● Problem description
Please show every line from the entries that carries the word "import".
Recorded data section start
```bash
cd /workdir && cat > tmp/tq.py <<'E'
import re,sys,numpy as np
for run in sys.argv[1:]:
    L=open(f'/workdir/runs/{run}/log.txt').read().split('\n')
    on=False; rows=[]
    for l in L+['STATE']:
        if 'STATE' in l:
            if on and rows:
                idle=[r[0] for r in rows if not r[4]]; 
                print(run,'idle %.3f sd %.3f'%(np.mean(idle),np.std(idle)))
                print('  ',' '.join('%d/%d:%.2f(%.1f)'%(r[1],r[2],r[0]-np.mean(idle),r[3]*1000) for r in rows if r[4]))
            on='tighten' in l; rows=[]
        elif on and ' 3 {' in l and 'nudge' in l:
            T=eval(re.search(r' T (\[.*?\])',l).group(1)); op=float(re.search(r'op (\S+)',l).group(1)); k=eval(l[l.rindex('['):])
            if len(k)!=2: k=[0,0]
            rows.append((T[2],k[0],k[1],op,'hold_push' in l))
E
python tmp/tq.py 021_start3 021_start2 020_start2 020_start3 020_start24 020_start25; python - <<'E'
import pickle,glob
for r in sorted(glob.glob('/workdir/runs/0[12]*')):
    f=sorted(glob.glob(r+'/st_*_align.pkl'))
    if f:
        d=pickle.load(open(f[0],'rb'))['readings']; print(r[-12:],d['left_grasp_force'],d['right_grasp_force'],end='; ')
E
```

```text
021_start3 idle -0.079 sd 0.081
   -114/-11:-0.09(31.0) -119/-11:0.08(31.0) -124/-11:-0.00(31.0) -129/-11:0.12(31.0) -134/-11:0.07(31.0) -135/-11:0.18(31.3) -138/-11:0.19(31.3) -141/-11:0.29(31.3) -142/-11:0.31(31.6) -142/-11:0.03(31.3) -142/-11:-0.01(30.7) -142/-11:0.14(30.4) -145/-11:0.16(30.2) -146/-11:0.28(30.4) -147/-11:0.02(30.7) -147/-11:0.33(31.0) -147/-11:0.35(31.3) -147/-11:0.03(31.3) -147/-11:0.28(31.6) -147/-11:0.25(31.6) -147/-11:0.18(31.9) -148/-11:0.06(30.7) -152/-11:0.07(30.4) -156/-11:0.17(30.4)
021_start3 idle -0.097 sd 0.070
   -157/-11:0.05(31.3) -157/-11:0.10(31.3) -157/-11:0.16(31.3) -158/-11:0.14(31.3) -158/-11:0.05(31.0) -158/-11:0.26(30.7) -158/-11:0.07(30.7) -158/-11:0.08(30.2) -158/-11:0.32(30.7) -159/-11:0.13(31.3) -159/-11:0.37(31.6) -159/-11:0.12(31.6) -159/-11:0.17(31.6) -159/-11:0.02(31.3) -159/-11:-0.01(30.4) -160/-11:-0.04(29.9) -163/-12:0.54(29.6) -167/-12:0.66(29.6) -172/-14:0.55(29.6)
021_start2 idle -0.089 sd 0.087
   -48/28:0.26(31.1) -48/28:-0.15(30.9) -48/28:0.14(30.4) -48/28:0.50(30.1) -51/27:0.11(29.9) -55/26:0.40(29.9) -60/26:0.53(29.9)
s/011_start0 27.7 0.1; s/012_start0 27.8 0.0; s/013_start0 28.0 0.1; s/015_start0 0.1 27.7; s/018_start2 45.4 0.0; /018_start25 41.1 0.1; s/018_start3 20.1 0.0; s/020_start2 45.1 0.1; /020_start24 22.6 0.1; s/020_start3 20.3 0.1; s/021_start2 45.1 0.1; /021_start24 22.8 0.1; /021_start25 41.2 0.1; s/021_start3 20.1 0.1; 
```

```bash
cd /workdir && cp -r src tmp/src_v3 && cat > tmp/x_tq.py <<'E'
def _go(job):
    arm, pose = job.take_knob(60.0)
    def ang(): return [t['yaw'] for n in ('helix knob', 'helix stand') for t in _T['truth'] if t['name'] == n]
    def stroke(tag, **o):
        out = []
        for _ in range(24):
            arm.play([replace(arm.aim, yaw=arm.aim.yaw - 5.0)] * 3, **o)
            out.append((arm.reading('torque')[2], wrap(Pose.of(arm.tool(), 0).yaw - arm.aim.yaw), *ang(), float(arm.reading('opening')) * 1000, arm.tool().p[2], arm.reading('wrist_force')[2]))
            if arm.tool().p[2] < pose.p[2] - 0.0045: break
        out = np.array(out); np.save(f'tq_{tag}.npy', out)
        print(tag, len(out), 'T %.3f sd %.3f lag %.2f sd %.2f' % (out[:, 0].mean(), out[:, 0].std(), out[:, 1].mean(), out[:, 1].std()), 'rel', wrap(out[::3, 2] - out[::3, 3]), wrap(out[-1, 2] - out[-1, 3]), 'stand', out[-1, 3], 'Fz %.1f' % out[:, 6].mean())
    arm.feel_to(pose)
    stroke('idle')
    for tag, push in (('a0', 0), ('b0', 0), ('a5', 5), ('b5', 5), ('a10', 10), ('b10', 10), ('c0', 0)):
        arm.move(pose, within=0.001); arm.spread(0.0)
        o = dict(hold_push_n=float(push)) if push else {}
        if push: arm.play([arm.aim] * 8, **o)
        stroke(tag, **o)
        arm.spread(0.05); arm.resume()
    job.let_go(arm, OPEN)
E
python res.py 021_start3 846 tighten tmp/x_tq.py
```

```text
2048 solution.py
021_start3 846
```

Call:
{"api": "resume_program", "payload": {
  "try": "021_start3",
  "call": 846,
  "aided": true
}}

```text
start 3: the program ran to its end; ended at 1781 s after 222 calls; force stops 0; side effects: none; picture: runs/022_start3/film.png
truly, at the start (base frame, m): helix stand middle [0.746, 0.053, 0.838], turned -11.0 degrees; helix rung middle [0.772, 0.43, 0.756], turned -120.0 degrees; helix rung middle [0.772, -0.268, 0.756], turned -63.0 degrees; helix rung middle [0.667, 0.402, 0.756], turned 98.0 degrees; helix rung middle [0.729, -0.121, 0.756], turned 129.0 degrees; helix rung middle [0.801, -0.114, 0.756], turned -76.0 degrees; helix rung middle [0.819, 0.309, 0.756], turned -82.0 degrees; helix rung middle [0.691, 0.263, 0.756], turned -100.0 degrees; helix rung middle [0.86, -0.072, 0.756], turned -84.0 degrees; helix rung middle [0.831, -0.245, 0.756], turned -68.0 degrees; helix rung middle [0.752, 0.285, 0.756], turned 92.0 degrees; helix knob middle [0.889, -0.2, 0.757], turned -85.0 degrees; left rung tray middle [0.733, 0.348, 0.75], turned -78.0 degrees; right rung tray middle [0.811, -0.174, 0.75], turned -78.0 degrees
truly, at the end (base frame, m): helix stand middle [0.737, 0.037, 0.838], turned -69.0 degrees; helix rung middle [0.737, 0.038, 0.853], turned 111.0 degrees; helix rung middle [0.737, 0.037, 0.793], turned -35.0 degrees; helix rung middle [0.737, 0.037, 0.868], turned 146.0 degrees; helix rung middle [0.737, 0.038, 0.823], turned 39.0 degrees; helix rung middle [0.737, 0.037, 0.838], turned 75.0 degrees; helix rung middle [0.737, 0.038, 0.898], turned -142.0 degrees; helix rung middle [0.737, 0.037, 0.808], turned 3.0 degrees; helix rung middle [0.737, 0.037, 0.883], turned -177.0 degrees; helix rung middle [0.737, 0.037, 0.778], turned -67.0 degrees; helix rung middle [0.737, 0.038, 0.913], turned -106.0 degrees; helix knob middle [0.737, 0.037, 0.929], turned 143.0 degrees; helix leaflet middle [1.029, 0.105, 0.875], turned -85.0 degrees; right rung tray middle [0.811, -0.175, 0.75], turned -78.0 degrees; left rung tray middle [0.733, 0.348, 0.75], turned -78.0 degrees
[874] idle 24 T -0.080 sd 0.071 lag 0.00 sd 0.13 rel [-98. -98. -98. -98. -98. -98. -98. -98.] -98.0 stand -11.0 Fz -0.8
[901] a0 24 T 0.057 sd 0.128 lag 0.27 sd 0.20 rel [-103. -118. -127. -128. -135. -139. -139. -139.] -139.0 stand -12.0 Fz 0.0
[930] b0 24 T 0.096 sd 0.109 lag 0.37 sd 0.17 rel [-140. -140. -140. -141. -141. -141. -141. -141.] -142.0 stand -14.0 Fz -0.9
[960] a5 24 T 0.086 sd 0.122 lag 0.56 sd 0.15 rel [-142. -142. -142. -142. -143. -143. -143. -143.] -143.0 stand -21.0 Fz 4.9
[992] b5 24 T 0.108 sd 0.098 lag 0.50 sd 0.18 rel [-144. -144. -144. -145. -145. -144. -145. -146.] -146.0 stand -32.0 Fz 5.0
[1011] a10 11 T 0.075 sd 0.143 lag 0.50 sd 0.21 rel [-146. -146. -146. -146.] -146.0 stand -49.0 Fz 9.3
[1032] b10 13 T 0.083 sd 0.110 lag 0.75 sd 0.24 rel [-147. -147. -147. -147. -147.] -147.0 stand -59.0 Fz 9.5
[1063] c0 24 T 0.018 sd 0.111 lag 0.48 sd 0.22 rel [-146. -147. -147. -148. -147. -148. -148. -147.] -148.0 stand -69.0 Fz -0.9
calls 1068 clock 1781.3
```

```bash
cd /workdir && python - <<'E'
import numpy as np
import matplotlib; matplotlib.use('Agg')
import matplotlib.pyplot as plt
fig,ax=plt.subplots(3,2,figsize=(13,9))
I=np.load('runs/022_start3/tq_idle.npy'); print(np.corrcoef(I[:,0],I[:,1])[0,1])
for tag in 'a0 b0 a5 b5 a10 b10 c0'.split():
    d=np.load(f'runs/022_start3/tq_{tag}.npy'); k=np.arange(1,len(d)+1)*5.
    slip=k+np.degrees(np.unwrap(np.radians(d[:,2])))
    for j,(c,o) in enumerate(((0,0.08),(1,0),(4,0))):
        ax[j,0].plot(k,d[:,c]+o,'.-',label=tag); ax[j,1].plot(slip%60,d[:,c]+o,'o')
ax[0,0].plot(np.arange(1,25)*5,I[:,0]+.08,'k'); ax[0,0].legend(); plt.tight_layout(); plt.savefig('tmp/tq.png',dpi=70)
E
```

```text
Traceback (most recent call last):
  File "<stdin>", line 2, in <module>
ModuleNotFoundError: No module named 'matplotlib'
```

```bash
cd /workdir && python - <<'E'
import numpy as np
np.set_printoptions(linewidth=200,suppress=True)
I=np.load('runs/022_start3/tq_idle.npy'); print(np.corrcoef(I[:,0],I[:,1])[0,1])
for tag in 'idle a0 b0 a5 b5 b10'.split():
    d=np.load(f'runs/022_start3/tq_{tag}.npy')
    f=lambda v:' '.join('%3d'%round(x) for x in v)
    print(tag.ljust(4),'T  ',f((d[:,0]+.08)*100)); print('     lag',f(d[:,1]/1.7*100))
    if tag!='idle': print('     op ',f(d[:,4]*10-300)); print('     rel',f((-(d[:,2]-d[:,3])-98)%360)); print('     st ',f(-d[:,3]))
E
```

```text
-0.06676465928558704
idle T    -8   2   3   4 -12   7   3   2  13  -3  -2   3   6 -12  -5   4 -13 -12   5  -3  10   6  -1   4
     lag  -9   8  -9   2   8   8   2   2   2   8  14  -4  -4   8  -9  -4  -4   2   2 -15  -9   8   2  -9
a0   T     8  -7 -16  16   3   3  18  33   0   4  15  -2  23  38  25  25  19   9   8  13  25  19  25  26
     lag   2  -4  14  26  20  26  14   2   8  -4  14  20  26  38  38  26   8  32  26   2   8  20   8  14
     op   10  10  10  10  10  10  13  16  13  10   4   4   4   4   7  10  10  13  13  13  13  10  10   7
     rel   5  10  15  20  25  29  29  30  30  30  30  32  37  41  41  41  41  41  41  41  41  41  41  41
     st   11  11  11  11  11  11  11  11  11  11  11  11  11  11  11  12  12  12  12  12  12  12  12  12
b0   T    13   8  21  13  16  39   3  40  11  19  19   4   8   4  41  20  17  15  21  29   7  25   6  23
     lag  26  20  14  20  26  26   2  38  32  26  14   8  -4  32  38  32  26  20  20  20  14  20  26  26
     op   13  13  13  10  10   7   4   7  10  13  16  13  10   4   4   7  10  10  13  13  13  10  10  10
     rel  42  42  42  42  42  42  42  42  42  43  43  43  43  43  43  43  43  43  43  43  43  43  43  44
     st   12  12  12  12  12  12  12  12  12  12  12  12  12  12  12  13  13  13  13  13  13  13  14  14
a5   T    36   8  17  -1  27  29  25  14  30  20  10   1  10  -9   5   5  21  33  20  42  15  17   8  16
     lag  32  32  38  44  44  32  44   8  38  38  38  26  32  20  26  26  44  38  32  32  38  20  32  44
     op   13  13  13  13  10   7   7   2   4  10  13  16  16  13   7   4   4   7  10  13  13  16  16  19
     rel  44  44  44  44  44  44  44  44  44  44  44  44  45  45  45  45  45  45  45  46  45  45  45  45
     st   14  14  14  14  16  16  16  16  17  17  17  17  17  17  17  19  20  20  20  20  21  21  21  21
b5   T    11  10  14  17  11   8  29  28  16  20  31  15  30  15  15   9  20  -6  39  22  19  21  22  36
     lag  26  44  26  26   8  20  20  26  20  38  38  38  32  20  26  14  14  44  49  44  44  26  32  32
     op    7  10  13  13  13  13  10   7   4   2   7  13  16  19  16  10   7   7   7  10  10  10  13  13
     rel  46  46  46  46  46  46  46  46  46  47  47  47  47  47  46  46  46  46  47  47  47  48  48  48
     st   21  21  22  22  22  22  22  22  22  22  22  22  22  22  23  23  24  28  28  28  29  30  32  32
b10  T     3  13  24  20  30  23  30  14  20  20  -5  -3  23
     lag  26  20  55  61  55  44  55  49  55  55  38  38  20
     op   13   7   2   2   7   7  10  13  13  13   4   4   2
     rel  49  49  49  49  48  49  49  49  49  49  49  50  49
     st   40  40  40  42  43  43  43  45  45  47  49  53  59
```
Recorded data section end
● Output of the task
import re,sys,numpy as np
import pickle,glob
import numpy as np
import matplotlib; matplotlib.use('Agg')
import matplotlib.pyplot as plt
import numpy as np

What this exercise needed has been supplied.